Inspection results commonly show inadequate controls on the integrity, authenticity, and reliability of data, therefore embedding DI across the company culture is becoming essential.
This course is designed to provide guidance on regulatory requirements, DI risk-based approach, concepts and components ensuring Data Integrity across its lifecycle, from initial generation, recording, through processing, use, retention, archiving and retrieval.
Understanding Data Integrity is the basis for implementing systems and processes that fulfil the expectations of the health authorities.

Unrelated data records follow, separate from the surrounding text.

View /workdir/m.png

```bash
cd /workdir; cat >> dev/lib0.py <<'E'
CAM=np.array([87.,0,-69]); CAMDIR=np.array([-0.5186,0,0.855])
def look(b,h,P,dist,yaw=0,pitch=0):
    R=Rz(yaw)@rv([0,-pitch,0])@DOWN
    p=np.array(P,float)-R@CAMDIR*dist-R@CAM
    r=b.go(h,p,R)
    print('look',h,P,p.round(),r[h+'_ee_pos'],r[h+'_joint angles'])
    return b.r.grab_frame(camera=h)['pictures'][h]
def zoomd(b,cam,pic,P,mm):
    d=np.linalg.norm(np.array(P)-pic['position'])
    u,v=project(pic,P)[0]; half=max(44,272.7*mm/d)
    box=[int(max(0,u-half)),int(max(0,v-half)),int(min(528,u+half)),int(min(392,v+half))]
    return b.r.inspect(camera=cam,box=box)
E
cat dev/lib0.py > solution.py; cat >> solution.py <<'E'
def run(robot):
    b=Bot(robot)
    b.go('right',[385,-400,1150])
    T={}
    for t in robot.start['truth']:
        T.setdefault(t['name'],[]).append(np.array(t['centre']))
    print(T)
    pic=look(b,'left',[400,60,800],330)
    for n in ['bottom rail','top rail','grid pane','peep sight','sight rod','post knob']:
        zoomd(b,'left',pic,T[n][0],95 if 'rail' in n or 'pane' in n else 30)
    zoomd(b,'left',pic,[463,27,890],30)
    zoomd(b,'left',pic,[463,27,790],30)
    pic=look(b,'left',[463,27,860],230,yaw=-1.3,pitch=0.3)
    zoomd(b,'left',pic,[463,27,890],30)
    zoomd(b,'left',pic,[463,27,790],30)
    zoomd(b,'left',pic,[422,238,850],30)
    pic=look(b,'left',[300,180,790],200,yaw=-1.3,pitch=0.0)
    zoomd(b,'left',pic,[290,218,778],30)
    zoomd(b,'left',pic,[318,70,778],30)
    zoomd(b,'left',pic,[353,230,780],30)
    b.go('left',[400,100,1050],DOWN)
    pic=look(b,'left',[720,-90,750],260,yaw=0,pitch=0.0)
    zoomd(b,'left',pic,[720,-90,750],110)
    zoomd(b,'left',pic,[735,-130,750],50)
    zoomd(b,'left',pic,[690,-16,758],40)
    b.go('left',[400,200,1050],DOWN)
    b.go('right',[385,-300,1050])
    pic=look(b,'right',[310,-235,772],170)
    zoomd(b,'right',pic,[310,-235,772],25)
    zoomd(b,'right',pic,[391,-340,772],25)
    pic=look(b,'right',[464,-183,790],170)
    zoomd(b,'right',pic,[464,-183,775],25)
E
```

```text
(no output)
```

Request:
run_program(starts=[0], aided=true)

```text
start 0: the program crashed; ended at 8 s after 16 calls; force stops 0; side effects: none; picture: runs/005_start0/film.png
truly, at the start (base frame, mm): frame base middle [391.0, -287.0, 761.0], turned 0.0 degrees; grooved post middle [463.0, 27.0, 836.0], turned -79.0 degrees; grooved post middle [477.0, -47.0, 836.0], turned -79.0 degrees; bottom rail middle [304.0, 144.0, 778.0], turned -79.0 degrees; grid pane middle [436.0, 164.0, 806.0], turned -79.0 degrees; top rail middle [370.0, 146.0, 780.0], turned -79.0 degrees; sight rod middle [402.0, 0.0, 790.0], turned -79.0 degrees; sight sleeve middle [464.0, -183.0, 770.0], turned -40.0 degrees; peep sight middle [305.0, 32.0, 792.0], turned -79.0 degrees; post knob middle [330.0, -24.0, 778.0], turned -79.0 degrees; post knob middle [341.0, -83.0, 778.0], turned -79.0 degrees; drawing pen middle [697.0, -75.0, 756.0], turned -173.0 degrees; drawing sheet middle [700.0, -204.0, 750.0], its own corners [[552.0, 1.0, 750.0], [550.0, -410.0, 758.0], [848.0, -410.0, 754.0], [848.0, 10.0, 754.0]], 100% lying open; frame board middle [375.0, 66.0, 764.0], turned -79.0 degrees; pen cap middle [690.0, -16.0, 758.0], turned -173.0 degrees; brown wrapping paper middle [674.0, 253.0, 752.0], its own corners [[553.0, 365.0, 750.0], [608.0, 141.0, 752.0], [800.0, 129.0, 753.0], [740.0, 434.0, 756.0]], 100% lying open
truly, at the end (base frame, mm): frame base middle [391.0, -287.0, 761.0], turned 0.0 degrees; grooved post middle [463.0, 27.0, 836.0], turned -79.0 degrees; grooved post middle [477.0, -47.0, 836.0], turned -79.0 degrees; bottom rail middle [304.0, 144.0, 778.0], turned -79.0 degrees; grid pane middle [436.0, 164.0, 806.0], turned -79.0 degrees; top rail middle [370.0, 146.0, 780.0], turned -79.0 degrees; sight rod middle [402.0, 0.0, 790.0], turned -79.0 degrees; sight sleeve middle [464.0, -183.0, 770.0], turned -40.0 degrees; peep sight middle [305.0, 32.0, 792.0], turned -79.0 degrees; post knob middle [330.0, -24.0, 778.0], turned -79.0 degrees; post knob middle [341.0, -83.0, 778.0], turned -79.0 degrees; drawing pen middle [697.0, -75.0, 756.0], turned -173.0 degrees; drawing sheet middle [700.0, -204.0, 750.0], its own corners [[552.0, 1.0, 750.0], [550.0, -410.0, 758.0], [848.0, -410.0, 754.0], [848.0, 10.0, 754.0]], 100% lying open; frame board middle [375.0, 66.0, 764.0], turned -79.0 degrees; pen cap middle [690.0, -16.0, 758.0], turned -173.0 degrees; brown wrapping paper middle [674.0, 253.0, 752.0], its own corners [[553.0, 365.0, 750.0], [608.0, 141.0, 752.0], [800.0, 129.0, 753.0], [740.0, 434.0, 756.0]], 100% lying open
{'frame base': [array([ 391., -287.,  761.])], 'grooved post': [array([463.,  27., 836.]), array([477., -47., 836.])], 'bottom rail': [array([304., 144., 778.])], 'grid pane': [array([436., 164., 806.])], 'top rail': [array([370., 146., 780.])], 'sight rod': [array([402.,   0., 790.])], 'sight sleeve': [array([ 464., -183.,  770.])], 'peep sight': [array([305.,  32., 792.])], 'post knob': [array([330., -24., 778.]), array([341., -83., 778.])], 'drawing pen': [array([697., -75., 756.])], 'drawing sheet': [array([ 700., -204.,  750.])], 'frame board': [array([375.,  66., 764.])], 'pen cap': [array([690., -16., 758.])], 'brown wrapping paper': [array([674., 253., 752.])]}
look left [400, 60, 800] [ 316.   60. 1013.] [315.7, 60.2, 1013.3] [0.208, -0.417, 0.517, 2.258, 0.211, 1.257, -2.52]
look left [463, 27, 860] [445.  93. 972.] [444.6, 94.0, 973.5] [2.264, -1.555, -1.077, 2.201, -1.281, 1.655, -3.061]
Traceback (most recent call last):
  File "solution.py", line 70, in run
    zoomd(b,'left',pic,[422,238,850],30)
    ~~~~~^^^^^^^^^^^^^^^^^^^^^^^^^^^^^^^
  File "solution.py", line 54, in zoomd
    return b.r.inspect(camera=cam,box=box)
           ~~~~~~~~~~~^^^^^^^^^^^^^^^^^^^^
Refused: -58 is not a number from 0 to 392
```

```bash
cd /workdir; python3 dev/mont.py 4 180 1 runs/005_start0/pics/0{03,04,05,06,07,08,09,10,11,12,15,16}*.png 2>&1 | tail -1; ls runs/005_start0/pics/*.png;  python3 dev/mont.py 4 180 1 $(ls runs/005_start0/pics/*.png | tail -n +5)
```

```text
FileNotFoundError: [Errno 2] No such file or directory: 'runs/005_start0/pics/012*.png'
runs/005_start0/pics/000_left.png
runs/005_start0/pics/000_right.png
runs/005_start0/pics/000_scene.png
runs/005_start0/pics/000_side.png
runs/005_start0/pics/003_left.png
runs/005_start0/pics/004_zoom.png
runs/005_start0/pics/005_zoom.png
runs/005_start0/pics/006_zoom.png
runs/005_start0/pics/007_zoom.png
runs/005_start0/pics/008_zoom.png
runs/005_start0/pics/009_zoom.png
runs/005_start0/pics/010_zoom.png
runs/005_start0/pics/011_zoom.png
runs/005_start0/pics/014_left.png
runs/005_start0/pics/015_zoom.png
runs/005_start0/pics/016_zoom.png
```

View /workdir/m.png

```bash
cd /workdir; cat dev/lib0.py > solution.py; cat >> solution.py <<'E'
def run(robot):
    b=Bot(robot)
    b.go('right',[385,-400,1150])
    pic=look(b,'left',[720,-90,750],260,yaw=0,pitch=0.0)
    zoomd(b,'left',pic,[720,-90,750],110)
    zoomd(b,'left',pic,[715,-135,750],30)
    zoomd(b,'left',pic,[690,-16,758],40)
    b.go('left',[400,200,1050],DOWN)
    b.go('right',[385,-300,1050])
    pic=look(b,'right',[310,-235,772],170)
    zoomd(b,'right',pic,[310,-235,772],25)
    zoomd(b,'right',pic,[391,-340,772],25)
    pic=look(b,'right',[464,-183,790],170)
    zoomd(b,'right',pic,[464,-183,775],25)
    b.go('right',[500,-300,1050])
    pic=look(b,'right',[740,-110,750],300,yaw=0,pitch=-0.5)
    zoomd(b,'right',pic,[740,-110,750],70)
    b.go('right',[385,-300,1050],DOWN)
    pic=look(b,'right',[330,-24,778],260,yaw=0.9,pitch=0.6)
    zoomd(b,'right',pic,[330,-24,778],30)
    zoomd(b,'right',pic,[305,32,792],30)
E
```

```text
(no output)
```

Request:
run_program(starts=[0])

Several guidance documents have been published within the last few years detailing Health Authorities’ expectations on implementing data governance, establishing control measures, and how procedures should cover the lifecycle of data and documents.The first day will cover these regulatory requirements and Data Integrity expectations for data and documents, related key concepts, and expands on the practicalities of assessing Data Integrity Risks and Compliance Controls.
The second day is built as a workshop focusing on real-life examples. Split into small groups we will analyse real cases, investigate the root cause, define priorities, and end with potential corrective and preventive actions. Results are shared and discussed with all participants during the day. This workshop will lead course participants to be able to develop activities that will help achieve DI compliance in their own business and to better understand the importance of DI across the GxPs. Attendees will gain best practices to ensure their data is managed reliably and to be able to minimize the threats of poor Data Integrity to clinical trials.
The course provides a mixture of presentations, discussions and practical workshops.